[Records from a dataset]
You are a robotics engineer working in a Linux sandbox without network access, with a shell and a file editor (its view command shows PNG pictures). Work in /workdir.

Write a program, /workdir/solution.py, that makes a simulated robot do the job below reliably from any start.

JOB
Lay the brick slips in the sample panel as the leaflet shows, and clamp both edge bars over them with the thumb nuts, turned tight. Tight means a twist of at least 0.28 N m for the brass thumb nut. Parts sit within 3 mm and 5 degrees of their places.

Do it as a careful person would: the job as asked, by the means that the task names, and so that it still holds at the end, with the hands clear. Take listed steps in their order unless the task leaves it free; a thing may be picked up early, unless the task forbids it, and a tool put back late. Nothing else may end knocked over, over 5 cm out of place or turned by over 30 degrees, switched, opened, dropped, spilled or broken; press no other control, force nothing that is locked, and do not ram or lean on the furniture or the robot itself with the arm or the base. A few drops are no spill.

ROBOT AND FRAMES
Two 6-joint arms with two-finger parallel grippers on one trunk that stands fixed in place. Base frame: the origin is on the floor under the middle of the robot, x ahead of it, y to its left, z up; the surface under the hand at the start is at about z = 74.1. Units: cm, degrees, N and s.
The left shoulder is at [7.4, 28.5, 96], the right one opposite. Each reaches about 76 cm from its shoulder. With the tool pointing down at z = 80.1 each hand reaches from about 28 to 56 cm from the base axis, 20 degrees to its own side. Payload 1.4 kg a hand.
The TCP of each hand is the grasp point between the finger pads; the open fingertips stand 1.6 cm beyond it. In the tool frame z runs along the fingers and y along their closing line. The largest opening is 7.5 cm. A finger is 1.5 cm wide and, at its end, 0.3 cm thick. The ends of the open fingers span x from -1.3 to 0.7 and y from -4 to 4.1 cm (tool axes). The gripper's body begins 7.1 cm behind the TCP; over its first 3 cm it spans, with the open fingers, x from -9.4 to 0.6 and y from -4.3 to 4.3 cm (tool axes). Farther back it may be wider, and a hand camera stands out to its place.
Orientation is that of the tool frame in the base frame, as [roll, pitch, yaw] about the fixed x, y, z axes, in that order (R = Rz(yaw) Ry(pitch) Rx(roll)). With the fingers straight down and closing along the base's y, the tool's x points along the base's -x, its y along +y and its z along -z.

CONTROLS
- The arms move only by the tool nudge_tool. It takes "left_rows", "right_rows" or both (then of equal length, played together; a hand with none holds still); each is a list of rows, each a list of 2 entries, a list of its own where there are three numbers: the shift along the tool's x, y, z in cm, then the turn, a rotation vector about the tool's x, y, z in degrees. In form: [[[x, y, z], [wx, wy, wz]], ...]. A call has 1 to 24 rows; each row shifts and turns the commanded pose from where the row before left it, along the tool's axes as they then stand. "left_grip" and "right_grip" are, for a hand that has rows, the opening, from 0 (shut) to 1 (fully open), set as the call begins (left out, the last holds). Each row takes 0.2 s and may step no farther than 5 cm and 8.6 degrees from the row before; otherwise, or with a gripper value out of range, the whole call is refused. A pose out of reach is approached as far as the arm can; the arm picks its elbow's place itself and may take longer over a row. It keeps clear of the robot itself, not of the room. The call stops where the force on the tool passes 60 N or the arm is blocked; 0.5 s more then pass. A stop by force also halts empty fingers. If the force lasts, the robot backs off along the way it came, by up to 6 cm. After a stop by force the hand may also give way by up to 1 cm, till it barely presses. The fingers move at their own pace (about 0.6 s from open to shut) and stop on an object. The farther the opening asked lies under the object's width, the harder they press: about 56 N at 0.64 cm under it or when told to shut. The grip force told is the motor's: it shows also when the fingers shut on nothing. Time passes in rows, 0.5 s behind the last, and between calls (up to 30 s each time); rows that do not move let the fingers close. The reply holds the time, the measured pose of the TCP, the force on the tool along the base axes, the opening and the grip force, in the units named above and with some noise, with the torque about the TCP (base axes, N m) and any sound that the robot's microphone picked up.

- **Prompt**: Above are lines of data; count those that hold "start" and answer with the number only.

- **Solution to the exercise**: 2